Yahoo New Spin-Off Plans Puts These ETFs In Focus

Yesterday, global Internet provider Yahoo (YHOO – Analyst Report) scrapped its year-long plan to spin-off its $32 billion stake in the Chinese e-commerce giant Alibaba Group (BABA – Analyst Report). The move came amid shareholder concerns that the transaction will result in a huge tax bill.

Now, the company is evaluating options to spin-off its core Internet business and the Yahoo! Japan stake into a new publicly-traded company. The company's core business includes advertising, search , Yahoo Sports and the Tumblr blogging platform. It has been struggling to gain market share in online and mobile advertising from Alphabet (GOOGL – Analyst Report) and Facebook (FB – Analyst Report).
 
The new spin-off plan could save billions of dollars in taxes, as Yahoo's core business is valued at lower than the 15% Alibaba stake. While the name of the new company has not been disclosed, the process is expected to take a year or more to complete.

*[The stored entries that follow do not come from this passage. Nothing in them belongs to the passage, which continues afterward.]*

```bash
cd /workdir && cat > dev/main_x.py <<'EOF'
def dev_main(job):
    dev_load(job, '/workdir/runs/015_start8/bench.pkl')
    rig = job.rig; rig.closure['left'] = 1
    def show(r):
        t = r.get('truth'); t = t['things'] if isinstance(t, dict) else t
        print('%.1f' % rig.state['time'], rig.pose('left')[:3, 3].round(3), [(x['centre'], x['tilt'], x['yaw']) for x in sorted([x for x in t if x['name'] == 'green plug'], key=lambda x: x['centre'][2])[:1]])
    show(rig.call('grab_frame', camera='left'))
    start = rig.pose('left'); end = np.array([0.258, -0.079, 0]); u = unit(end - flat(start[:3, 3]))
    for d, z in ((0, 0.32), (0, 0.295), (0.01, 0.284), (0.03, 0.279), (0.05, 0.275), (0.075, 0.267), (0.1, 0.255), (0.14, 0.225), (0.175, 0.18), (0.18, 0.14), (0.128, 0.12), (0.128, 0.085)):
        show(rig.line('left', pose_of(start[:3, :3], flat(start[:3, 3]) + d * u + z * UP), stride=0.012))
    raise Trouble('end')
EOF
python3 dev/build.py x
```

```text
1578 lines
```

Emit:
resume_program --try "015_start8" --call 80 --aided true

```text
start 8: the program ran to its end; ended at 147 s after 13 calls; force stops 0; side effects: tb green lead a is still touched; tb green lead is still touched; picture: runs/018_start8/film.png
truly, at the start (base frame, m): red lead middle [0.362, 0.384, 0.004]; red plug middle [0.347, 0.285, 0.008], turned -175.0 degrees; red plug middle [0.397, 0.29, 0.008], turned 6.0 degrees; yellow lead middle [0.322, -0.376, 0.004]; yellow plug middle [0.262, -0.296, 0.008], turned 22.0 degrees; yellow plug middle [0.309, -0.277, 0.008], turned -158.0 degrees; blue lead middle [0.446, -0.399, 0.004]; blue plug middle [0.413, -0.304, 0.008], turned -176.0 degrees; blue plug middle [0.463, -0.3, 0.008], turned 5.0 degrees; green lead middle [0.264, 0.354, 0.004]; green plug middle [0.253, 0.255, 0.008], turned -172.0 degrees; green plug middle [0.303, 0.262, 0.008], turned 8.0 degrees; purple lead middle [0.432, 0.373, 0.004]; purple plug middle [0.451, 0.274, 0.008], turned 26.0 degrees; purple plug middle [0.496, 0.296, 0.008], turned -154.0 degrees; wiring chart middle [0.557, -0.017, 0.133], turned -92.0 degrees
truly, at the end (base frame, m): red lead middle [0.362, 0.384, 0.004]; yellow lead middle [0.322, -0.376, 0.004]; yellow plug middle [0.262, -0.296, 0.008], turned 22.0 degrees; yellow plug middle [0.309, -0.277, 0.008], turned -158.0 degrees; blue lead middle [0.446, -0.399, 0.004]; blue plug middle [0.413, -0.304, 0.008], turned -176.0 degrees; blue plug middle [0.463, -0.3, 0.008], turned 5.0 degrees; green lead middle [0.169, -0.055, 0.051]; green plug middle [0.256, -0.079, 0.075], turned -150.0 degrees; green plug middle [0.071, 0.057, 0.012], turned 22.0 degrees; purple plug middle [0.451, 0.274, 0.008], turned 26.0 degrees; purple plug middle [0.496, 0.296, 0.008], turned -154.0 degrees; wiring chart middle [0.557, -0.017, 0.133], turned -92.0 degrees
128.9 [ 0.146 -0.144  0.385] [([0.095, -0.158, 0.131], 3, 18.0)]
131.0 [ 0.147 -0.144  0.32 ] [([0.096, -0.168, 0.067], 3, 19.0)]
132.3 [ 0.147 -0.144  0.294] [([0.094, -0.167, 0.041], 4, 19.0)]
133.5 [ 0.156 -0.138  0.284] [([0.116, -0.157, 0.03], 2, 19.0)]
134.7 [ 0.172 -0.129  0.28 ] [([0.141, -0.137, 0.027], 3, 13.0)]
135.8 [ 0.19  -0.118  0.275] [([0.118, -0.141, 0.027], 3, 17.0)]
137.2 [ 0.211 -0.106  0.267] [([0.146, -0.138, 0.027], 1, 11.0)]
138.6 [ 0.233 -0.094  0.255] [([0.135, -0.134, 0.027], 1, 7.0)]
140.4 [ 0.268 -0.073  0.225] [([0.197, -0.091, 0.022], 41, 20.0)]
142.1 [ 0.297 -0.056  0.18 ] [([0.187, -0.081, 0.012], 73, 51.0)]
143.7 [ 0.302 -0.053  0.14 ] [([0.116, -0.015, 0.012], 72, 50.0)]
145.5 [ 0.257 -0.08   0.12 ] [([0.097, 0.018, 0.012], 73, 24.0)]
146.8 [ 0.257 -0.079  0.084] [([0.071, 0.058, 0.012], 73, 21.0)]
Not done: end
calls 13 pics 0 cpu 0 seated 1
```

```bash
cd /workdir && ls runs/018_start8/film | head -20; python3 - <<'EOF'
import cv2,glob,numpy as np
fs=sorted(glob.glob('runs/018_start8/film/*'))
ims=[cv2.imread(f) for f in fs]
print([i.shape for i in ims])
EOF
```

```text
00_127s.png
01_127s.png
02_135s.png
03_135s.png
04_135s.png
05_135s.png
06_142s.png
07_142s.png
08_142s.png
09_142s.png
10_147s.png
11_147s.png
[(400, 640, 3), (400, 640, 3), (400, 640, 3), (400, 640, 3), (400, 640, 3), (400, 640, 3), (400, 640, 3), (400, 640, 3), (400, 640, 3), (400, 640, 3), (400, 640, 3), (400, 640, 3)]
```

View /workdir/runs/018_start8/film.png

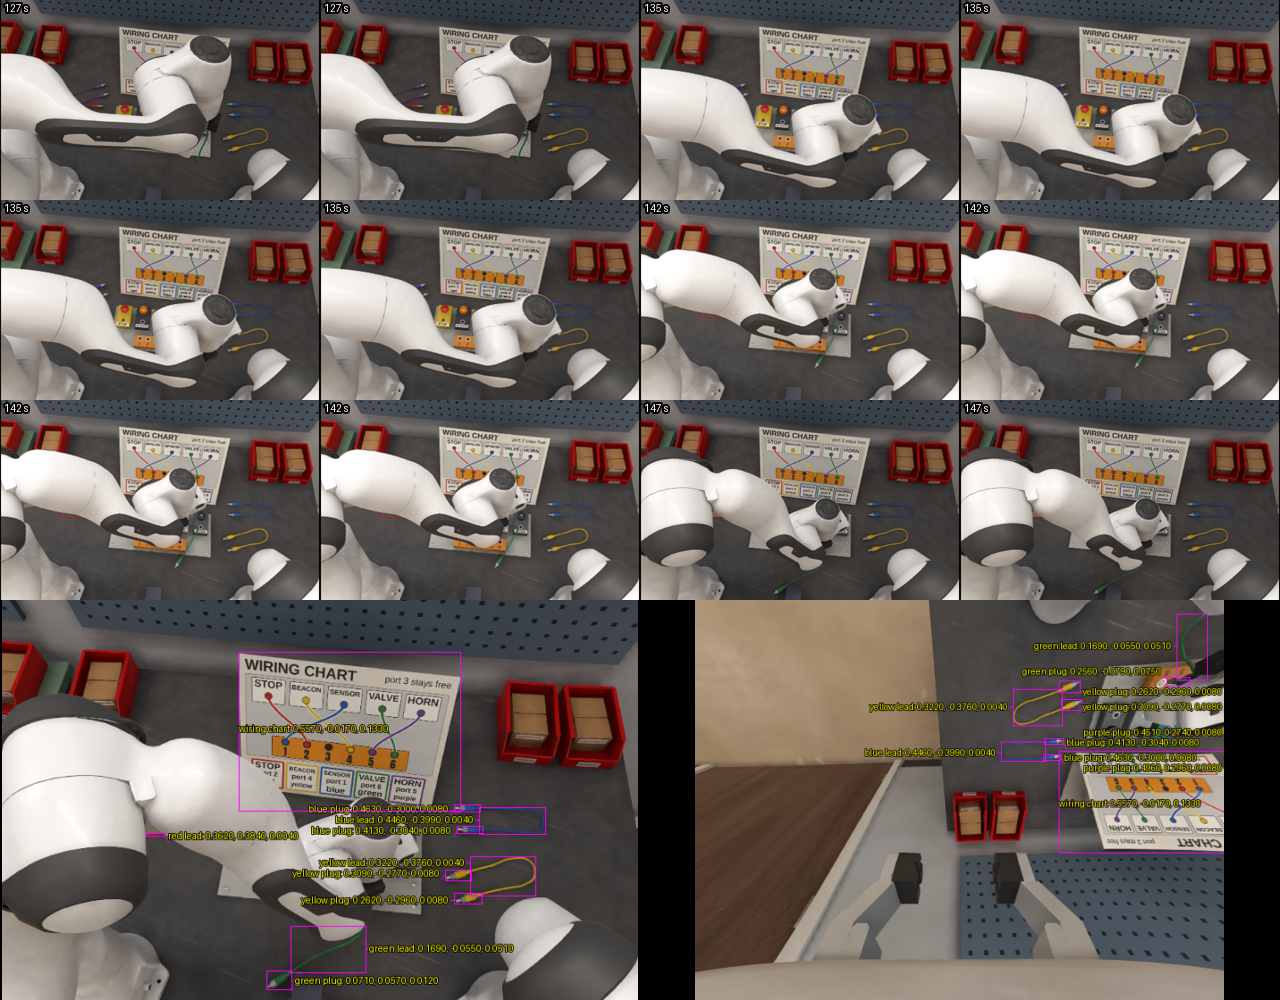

Potential buyers of the Yahoo Internet business include Verizon (VZ – Analyst Report), AT&T (T – Analyst Report), Comcast (CMCSA – Analyst Report) and private equity firms that specialize in buying troubled companies (see: all Technology ETFs here).

Following the new spin-off news, shares of YHOO rose 2.8% initially but fell 1.3% at the close on heavy volume of 2.5 times on average. Currently, Yahoo has a Zacks Rank #3 (Hold) with dismal Growth, Value and Momentum Style Scores of F, D and D, respectively. However, the stock falls in a solid industry that has a Zacks Rank in the top 24% at the time of writing.

The news has put the spotlight on spin-off ETFs and tech ETFs with the largest allocation to this pioneer:  

Spin-Off ETFs

Guggenheim Spin-Off ETF ((CSD – ETF report))

This ETF offers target exposure to the U.S. companies spun off in the past 30 months by tracking the Beacon Spin-off Index. Holding 41 stocks in its basket, the fund has amassed $335.5 million in its asset base while sees moderate volume of around 61,000 shares a day. Expense ratio came in at 0.66%. From a sector look, financials and consumer discretionary take the top two spots with nearly one-fourth share each while healthcare and information technology round off the next two with a double-digit exposure each. The fund has lost 11.7% in the year-to-date timeframe (read: 5 ETFs to Buy and Hold for the Next 5 Years).

Market Vectors Global Spin-Off ETF ((SPUN – ETF report))

This fund debuted in the space six month ago and has accumulated $2.6 million in AUM. It tracks the Horizon Kinetics Global Spin-Off Index, holding 84 spin-off companies that are domiciled and trade in the U.S. or the developed markets of Western Europe and Asia. Consumer discretionary takes the top spot at 26.4% while financials and industrials round off the top three with a double-digit exposure each. The fund charges 55 bps in fees and trades in volume of 3,000 shares per day on average. It has shed nearly 11% so far since inception.